The Women in Journalism stamps are available today at Fort Worth Post
Offices and will be available starting Monday at post offices across the
country.
"The Women in Journalism stamps evoke the free and creative spirit of the
United States," said Francia G. Smith, Vice President and Consumer Advocate
for the Postal Service, who dedicated the stamps. "We're sure these stamps
will be very popular with our customers and stamp collectors, as well as all
those who value the landmark accomplishments of women in our society and the
great journalists throughout history."
Joining Smith at the first day of issue ceremony were Helen Thomas,
columnist for the Hearst Newspapers; Al Cross, President, Society of
Professional Journalists (SPJ); Rena Pederson, Editor-At-Large, Dallas Morning
News; and Michael S. Flores, Fort Worth's District Manager. Honored guests
included John Vallie, Postmaster, Fort Worth.
"I am deeply honored to salute the four newspaper women journalists who
will be immortalized on the new commemorative postage stamps entitled, 'Women
in Journalism,'" said Thomas. "They were unsung heroines in their time and
displayed great courage and great integrity in uplifting the profession of
journalism. They also made great contributions to America by exposing
corruption, the inhumanity of social discrimination and the horror of war.
And they understood the need to keep the American people informed about the
great issues that affected all their lives in the 20th century."
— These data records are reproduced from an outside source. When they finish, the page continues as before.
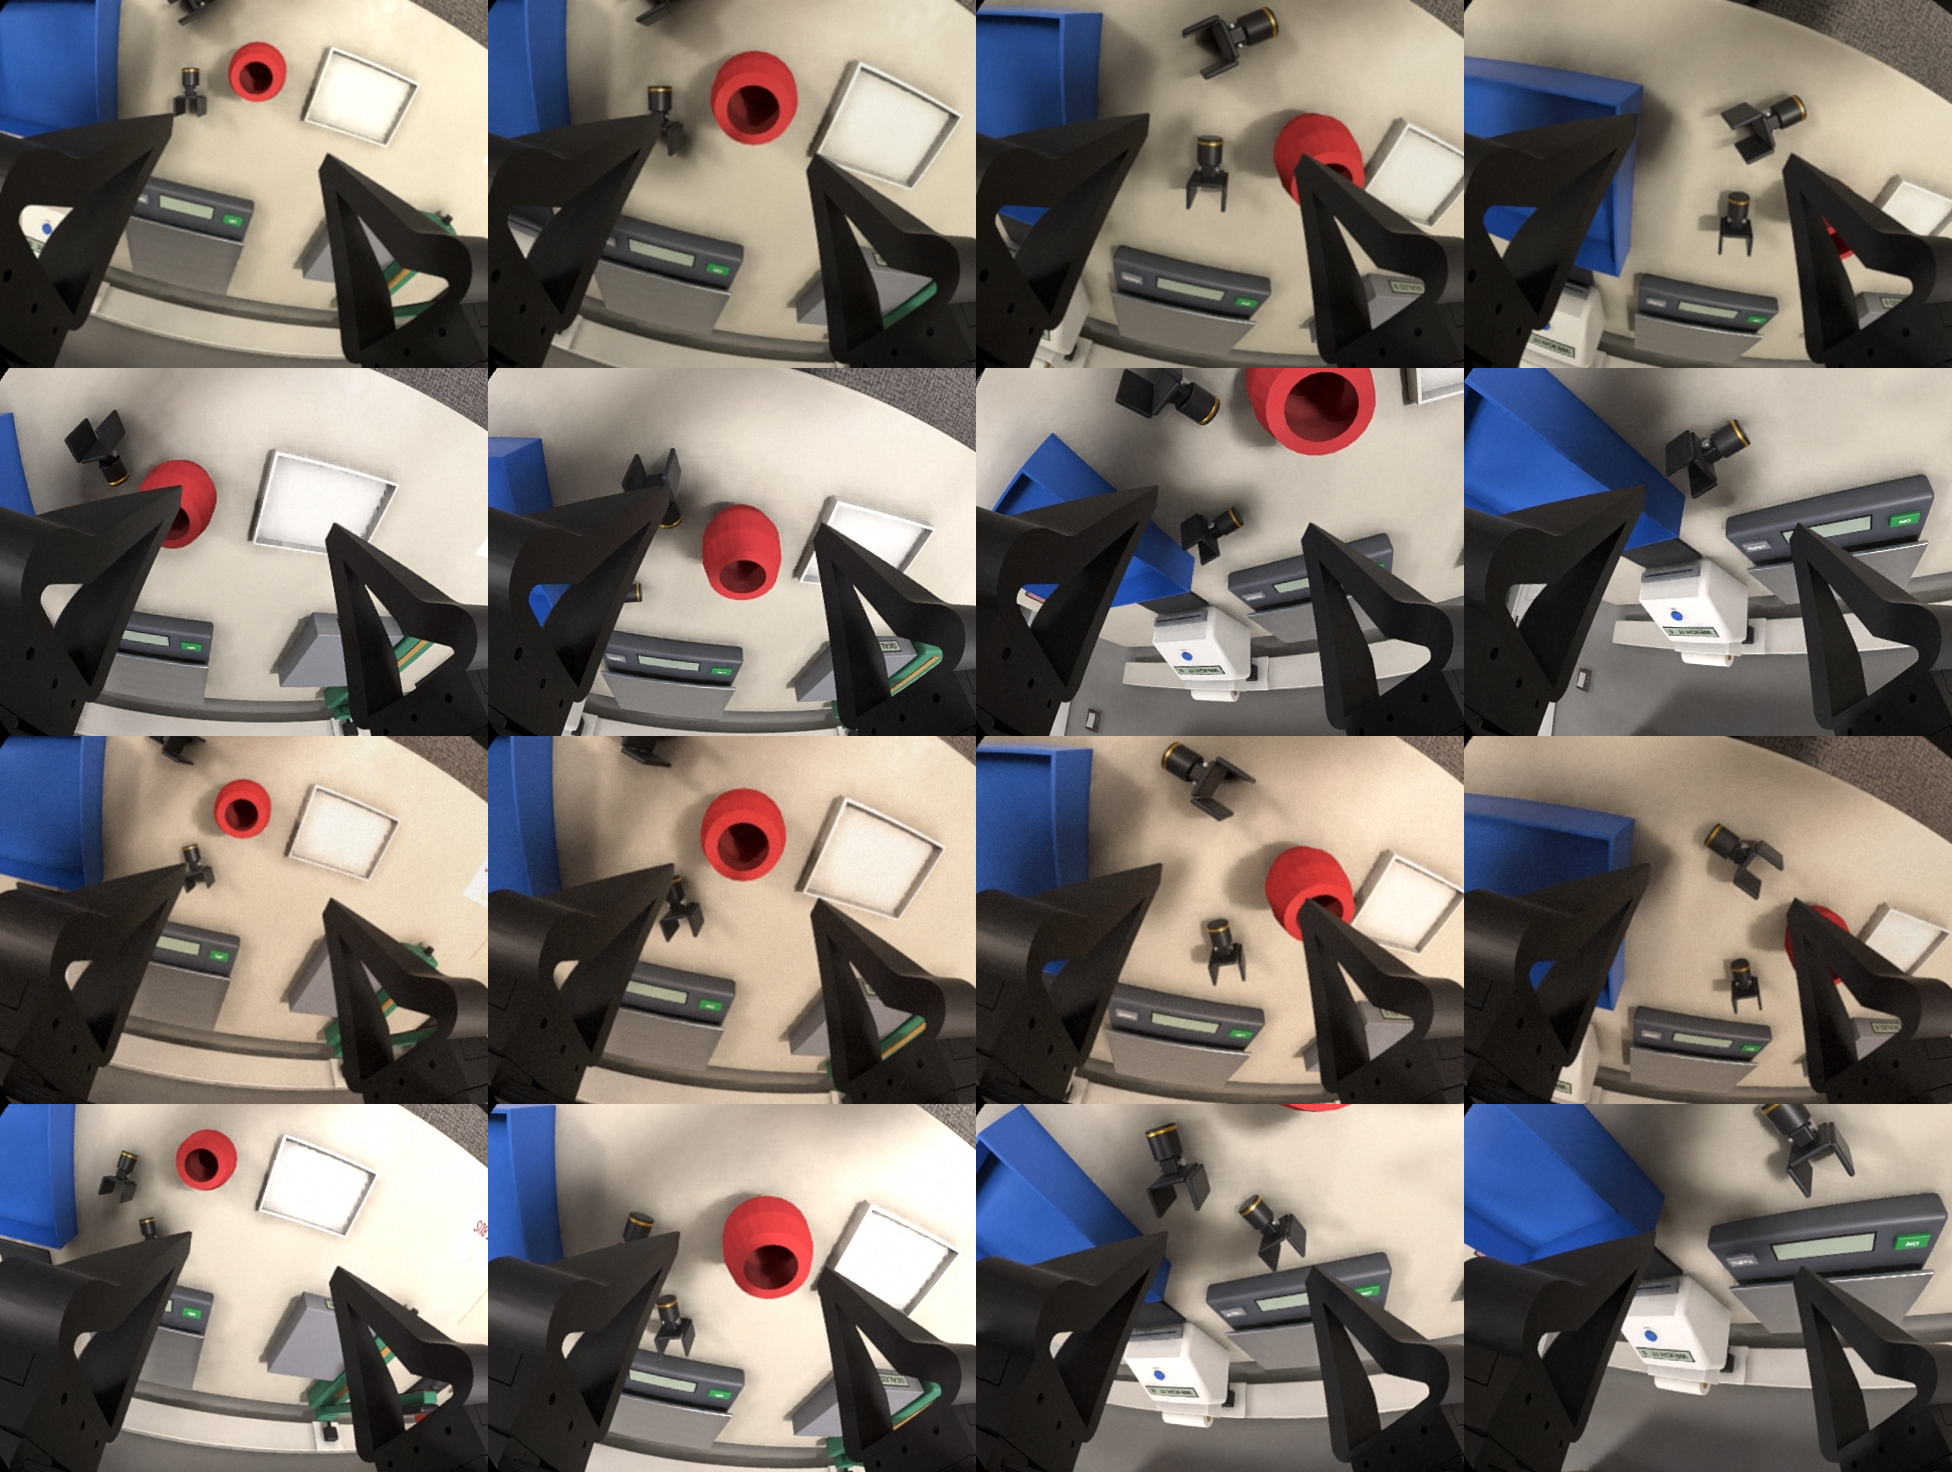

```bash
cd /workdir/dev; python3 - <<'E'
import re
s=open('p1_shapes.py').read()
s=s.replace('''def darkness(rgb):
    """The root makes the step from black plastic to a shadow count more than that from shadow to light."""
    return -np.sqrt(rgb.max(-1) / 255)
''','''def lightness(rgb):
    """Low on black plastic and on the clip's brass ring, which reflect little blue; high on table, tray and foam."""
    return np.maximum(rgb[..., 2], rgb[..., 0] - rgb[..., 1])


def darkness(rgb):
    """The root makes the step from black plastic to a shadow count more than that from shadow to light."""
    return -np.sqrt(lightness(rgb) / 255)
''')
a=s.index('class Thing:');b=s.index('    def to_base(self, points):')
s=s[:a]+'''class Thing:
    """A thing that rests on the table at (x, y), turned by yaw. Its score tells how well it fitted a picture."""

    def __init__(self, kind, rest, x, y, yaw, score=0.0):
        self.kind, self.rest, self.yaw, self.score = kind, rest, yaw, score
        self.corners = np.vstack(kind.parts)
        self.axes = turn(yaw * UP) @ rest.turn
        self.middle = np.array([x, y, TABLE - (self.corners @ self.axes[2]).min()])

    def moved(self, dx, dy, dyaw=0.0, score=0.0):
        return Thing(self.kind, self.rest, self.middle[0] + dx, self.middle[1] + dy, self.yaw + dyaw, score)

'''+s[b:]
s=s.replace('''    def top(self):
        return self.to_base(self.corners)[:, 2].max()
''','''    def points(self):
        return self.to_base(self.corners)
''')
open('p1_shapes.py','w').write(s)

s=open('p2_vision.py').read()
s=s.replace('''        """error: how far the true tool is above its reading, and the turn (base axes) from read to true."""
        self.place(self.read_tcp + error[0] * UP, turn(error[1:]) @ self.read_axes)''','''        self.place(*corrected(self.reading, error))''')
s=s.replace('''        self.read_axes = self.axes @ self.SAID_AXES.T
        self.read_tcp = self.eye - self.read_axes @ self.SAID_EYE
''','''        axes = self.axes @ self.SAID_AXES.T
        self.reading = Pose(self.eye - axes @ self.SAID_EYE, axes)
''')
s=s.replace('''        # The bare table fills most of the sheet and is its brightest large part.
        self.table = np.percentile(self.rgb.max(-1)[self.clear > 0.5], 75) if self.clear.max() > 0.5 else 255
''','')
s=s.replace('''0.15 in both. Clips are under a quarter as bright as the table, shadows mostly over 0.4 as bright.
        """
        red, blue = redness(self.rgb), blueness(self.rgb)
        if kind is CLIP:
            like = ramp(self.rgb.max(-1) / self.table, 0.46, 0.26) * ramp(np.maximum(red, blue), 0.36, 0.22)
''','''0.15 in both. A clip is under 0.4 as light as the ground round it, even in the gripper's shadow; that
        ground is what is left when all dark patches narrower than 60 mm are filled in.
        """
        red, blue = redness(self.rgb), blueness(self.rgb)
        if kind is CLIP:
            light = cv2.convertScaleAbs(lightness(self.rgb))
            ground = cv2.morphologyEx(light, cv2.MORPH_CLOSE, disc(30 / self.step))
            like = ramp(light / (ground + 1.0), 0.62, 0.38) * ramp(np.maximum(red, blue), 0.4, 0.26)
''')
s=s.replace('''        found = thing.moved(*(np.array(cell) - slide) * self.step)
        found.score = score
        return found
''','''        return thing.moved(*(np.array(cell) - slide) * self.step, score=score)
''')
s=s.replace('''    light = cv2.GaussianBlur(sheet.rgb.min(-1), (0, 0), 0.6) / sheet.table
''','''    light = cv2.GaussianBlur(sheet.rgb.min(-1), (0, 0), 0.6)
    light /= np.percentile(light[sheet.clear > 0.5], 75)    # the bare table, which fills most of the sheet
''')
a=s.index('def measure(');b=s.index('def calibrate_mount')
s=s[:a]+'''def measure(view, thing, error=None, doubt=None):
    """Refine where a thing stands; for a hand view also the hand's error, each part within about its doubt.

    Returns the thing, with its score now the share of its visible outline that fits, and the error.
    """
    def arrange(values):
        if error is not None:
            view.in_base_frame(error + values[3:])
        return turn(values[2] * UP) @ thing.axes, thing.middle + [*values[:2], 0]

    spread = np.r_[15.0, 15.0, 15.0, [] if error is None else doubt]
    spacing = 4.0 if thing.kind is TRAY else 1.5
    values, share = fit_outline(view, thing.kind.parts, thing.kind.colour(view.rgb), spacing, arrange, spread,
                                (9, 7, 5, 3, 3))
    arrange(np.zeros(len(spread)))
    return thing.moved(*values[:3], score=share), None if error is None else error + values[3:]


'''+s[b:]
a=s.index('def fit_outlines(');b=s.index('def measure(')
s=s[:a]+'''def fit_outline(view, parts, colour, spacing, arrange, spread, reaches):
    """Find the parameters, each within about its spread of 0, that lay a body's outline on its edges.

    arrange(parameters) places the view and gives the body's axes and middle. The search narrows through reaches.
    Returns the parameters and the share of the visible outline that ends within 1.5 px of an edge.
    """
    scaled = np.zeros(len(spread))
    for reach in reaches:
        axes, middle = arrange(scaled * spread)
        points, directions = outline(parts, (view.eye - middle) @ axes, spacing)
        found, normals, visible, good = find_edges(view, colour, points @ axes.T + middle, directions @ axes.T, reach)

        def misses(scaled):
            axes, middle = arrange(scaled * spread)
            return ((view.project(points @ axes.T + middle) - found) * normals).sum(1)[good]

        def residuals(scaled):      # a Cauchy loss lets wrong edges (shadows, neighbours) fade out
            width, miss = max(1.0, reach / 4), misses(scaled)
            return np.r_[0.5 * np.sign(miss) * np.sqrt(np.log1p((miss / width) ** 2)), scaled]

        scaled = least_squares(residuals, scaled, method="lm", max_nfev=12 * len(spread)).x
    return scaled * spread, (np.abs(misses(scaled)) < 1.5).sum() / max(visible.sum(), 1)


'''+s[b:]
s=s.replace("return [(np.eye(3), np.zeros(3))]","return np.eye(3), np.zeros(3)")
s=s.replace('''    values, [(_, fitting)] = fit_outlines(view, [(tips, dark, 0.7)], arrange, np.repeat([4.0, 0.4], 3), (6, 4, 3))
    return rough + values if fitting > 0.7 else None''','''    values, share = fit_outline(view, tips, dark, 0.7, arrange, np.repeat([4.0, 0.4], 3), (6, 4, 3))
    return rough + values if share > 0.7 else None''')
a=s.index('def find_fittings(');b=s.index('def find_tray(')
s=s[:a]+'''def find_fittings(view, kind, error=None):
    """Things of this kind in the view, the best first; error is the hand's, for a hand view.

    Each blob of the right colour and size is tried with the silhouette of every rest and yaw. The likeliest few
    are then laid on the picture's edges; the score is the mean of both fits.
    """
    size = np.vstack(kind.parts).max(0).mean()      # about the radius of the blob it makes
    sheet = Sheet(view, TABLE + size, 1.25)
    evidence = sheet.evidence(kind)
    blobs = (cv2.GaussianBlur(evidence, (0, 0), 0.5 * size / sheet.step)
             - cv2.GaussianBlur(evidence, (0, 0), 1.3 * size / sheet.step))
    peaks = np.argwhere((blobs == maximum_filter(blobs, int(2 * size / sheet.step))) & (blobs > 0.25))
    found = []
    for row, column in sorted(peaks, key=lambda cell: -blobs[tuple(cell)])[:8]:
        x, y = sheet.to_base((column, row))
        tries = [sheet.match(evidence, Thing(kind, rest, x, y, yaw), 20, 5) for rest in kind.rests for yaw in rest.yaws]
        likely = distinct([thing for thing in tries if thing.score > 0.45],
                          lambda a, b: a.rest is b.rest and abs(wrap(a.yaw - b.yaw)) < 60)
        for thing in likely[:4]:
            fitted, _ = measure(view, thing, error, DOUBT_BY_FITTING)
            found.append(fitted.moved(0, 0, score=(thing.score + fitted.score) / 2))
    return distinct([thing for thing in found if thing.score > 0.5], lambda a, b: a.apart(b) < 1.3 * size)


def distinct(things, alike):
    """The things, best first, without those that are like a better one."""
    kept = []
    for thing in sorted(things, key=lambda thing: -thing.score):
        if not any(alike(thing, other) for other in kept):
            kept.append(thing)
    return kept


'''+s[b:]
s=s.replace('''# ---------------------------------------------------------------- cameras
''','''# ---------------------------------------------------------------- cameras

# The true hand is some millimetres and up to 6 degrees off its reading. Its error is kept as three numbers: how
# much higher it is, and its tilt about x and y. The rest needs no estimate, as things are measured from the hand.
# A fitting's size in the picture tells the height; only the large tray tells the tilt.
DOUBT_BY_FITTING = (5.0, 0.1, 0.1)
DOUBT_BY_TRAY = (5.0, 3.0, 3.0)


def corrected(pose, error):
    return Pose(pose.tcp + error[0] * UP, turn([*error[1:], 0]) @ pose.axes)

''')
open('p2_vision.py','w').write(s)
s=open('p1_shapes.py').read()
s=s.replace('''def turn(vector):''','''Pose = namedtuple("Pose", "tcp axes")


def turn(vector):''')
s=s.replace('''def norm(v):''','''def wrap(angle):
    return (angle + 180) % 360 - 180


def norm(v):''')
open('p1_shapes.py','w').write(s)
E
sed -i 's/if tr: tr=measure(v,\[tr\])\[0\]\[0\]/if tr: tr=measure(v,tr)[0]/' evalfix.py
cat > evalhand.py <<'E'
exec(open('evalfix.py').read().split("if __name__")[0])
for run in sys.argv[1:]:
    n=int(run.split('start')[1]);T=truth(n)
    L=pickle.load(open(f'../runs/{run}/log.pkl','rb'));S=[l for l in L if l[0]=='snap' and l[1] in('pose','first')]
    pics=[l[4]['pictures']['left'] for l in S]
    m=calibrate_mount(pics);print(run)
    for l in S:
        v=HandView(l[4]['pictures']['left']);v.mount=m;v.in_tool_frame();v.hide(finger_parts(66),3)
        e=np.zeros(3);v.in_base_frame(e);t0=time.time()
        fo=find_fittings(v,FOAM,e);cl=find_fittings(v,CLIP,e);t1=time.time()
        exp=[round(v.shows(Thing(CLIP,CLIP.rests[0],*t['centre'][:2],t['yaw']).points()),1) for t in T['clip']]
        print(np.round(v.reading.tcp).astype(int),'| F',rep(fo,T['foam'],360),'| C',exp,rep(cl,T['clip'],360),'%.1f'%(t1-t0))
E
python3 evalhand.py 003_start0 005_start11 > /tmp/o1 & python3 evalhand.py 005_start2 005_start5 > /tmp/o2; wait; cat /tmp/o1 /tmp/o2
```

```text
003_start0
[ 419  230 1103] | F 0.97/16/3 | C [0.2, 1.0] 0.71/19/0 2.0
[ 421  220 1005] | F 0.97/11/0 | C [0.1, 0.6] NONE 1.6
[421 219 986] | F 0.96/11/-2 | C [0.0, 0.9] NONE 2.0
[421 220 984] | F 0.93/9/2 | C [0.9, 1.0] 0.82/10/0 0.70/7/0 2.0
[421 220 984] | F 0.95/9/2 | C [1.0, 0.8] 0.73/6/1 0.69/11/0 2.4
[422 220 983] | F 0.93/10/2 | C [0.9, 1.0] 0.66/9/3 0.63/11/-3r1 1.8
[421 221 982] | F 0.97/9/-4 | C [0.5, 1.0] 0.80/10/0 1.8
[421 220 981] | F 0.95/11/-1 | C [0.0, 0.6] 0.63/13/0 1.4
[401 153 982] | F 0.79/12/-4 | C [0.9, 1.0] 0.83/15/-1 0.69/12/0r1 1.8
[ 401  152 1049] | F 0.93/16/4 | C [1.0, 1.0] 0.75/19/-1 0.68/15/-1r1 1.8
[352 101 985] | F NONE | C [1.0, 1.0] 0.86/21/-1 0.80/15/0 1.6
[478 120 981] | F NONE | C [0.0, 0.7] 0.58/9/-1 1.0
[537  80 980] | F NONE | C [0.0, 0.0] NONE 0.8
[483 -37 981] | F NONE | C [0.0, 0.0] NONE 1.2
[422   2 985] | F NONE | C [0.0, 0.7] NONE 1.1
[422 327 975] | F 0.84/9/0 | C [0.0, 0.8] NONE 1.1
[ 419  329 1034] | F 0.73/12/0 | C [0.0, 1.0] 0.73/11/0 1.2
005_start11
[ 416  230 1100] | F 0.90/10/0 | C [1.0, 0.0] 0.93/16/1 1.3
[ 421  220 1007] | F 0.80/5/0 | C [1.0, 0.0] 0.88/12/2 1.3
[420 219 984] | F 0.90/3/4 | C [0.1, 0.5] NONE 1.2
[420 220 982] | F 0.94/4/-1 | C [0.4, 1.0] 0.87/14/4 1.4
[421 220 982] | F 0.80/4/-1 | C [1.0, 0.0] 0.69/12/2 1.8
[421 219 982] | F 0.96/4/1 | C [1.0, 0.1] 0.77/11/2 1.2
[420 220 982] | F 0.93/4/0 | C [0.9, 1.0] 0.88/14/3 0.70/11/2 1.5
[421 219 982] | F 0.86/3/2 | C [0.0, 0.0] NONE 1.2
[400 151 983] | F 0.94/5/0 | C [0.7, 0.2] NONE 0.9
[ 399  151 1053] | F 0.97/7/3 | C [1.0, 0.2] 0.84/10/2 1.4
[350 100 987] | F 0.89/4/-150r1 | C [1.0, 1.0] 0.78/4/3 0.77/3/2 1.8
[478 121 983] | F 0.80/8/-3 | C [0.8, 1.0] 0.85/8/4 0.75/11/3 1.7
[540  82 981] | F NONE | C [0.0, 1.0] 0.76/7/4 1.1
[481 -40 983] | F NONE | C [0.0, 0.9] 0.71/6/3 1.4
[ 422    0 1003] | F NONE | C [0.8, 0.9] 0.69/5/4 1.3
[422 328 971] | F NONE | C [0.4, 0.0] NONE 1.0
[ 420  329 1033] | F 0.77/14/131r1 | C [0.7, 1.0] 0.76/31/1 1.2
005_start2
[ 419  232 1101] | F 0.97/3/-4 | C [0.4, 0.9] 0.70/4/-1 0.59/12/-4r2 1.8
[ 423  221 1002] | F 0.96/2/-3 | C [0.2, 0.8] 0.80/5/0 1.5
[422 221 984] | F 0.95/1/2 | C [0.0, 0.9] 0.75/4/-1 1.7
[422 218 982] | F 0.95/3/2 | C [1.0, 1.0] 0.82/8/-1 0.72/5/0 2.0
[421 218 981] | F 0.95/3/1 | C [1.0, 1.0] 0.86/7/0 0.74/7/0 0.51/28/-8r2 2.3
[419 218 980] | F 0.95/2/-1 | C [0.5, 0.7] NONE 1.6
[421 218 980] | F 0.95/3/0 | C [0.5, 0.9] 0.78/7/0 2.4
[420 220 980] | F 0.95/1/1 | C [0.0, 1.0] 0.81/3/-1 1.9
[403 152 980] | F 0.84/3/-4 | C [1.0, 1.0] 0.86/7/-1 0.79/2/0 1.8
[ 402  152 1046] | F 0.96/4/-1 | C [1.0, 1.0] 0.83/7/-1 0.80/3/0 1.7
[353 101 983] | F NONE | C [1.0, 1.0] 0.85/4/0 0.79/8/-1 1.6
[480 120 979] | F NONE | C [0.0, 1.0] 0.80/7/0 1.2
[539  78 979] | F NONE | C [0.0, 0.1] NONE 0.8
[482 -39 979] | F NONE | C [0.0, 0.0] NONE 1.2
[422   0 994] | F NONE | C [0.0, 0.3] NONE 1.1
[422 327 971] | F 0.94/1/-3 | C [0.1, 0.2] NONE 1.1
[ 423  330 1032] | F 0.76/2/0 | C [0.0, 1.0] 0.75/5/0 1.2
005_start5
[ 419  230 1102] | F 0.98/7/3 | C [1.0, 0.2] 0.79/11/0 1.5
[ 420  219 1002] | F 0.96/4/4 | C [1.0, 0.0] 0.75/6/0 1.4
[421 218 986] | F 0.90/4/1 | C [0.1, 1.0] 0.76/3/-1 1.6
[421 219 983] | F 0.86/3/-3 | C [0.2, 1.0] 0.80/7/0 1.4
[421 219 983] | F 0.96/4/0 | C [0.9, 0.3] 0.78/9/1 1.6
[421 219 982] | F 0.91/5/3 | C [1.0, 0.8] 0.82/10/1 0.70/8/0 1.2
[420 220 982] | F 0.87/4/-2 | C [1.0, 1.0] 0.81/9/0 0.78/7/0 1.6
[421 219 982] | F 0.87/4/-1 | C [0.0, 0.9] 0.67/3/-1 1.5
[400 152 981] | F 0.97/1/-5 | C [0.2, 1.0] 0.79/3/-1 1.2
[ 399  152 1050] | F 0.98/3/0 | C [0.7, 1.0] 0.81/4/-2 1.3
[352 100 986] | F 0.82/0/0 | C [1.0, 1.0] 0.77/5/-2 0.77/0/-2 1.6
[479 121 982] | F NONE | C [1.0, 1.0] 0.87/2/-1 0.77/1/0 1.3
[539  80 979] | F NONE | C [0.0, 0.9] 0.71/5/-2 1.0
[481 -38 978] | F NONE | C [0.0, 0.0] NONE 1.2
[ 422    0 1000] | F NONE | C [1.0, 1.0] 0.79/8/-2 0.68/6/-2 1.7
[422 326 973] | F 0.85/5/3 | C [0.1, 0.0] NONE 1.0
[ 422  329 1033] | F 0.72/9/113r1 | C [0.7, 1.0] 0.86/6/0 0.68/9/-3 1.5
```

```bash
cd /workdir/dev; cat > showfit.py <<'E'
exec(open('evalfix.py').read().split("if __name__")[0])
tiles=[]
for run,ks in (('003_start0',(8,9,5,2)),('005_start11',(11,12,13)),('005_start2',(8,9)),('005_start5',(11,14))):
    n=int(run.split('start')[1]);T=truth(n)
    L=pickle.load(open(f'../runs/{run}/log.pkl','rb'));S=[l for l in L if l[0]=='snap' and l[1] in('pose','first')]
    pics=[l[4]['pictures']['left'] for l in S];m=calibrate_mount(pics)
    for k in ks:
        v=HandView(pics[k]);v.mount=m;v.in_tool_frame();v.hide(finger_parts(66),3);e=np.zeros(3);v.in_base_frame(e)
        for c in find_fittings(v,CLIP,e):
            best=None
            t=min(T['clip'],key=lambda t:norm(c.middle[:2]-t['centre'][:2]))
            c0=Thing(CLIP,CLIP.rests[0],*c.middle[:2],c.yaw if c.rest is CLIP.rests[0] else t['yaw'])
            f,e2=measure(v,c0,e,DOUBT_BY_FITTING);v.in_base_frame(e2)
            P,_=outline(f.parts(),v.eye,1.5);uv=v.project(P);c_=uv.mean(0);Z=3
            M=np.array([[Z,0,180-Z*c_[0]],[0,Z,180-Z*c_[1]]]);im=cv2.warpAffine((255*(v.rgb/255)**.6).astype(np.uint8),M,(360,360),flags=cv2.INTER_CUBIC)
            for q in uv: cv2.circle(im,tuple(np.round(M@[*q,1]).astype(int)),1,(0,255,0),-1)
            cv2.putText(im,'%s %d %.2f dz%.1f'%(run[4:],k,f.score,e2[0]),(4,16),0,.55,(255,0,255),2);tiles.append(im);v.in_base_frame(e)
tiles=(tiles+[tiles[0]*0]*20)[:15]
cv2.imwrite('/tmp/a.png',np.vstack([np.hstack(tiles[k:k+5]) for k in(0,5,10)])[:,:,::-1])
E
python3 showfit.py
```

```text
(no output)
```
"As the nation's oldest and broadest journalism organization, SPJ is proud
to host this event honoring the contributions of all women journalists, as
exemplified by the four stellar examples depicted on these stamps," said Al
Cross, outgoing president of SPJ and political writer and columnist for The
(Louisville) Courier-Journal. "These stamps convey the message that journalism
was one of the early career opportunities for women, and that it continues to
play an essential role in our diverse democracy."
Nellie Bly, Marguerite Higgins, Ethel L. Payne and Ida M. Tarbell made
their contributions to journalism at different times, but they were all
trailblazers in a field dominated by men. Avoiding the limitations of working
on women's or society pages, they entered the fields of investigative
journalism, war correspondence and political reporting. Through their work
they won awards and fame and opened doors for future women journalists.
Nellie Bly (1864-1922) was born Elizabeth Jane Cochran in Cochrans Mills,
Pa. In 1885, angered by a column in The Pittsburg Dispatch, she sent an
anonymous letter to the editor. Impressed with her letter, the editor ran an
ad seeking the writer's identity. After meeting Cochran, he hired her to
write an article about "a woman's place in the world." She soon became a
permanent member of the staff and began to use the pen name Nellie Bly, taken
from the popular Stephen Foster song "Nelly Bly."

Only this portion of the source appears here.